|
Texto Anterior | Próximo Texto | Índice
Terras indígenas detêm devastação na fronteira
Dados do Instituto Socioambiental mostram que desmate é menor que 1% nessas áreas
Cálculo considerou 26 terras
que fazem fronteira com
outros países; povos nativos
protegem mais a floresta
do que parques nacionais
CLAUDIO ANGELO
EDITOR DE CIÊNCIA
Se floresta em pé for critério
de soberania nacional, então as
terras indígenas em faixa de
fronteira na Amazônia deveriam ser estimuladas -e não
criticadas- pelos militares.
Um novo levantamento mostra
que essas reservas são eficientes em conter o avanço da grilagem e do desmatamento. Na
maioria delas, o desmate acumulado até 2006 é igual ou menor que 1% de sua área.
No mês passado, o general
Augusto Heleno, comandante
militar da Amazônia, causou
polêmica ao dizer, ecoando o
pensamento militar, que a demarcação contínua de terras
indígenas na região de fronteira era uma ameaça à soberania
nacional e precisava ser revista.
Do ponto de vista da integridade ambiental do território,
no entanto, os novos dados
mostram que não há ameaça.
Os cálculos foram feitos a pedido da Folha pelo ISA (Instituto Socioambiental), com base em dados de desmatamento
do Inpe (Instituto Nacional de
Pesquisas Espaciais). Eles consideraram 24 terras indígenas
que fazem fronteira com outros países e que têm 50% ou
mais de sua área mapeada pelo
Prodes, sistema do Inpe que faz
o cálculo da área desmatada
(veja quadro nesta página).
Entre as áreas computadas
está Raposa/Serra do Sol, pivô
da confusão envolvendo militares, arrozeiros e várias instâncias do governo federal ao
longo das últimas semanas. Raposa, no entanto, é uma exceção no quesito desflorestamento, pois apenas 13% de sua área
é floresta (o resto são savanas
abertas e campos naturais).
O mapeamento do ISA mostra que, dessas 24 áreas, apenas
uma registra desmatamento
maior que 20%, percentual
máximo permitido por lei na
Amazônia. Trata-se da terra indígena Tukuna Umariaçu, de
cerca de 4.900 hectares, no
Amazonas. "Essa área é uma
exceção, porque é uma terra
pequena e colada à zona urbana de Tabatinga", diz Alicia Rolla, coordenadora de Sensoriamento Remoto do ISA.

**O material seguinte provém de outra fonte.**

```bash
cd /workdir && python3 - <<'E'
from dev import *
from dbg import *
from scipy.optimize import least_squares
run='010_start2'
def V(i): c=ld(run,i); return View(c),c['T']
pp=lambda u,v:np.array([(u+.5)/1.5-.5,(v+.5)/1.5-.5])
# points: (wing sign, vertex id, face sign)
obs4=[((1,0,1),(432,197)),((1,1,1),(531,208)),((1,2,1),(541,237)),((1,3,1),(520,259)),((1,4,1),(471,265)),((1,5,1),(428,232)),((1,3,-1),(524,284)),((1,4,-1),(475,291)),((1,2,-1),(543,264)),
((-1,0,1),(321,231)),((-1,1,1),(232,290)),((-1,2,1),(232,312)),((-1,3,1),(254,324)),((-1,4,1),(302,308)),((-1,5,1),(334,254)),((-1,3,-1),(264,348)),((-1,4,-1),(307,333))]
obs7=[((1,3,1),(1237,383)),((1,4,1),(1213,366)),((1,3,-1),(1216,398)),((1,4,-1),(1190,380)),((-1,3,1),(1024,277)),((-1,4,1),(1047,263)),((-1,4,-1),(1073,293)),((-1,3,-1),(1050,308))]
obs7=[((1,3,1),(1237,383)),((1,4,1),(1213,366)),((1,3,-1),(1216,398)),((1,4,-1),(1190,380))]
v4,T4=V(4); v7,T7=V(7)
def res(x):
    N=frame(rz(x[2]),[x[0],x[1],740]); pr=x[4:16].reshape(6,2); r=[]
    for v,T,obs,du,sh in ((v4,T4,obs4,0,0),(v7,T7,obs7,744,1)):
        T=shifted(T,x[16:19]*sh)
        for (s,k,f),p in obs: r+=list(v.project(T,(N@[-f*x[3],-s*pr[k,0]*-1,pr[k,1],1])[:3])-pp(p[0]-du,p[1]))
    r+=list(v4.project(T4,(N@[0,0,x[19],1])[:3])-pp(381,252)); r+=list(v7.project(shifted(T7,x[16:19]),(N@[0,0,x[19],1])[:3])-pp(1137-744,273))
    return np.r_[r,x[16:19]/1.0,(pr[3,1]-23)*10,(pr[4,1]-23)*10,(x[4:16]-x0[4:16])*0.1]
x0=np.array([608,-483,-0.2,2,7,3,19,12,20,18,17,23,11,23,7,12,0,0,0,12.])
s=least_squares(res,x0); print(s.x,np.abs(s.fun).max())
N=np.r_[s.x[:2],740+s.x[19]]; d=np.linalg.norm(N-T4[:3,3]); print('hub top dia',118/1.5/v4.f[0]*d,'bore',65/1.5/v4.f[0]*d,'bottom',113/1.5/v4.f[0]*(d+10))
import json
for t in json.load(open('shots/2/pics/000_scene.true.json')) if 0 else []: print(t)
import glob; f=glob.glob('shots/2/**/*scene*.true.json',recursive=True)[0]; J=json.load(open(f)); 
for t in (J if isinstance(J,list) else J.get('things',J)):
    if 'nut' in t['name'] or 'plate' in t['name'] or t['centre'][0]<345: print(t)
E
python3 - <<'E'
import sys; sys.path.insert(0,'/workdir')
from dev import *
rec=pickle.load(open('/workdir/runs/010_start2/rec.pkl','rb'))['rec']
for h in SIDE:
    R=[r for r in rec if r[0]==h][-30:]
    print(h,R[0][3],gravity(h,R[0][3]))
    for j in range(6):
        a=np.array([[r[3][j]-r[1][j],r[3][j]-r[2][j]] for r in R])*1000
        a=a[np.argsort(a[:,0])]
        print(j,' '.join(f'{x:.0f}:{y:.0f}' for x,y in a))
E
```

Áreas grandes, como a terra
indígena Ianomâmi, na divisa
com a Venezuela, e a Vale do
Javari, contígua à Colômbia,
têm 0,26% e 0,27% de sua área
desmatada, respectivamente.
Estas, porém, estão em regiões
chuvosas ou de serra, inadequadas para a agropecuária.
Os maiores exemplos do papel de proteção das áreas indígenas estão nos Estados onde a
ocupação humana é mais intensa: Rondônia e Acre, com
uma terra indígena (Sagarana,
vizinha a uma zona de cerrado)
com 13% de sua área desmatada e todas as outras com desmatamentos totais menores
que 2% -no caso do Acre, menores que 1%.
"Até o Parque Nacional da
Serra do Divisor é mais ocupado que as terras indígenas",
disse Rolla, referindo-se à unidade de conservação de proteção integral na fronteira do
Acre com o Peru.
Proteção ativa
Os cálculos do ISA confirmam algo que estudos anteriores já apontavam: o papel dos
índios de frear a expansão das
atividades predatórias na Amazônia, papel este ainda maior
que o dos parques nacionais.
Um estudo publicado em
2006 por Rolla e outros cientistas na revista "Conservation
Biology", liderado pelo ecólogo
Daniel Nepstad, da Universidade Federal do Pará, mostrou
que as terras dos índios são
"hoje a maior barreira contra o
desmatamento na Amazônia".
O grupo mediu o desmatamento dentro e fora de 121 terras indígenas, 15 parques nacionais, 10 reservas extrativistas e 18 florestas nacionais.
Descobriu que o corte raso fora
de parques e áreas indígenas
era 20 vezes maior que dentro
dessas reservas, mas com uma
diferença: os parques estão geralmente fora do alcance da
agropecuária e as terras indígenas, não. Muitas vezes elas são
cortadas por estradas ou linhas
de transmissão de energia.
A proteção ocorre por dois
motivos principais: primeiro,
uma vez demarcadas, tanto
unidades de conservação quanto terras indígenas "saem do
mercado", ou seja, tornam-se
arriscadas demais para a grilagem, porque ganham limites
geográficos facilmente verificáveis e um dono -a União.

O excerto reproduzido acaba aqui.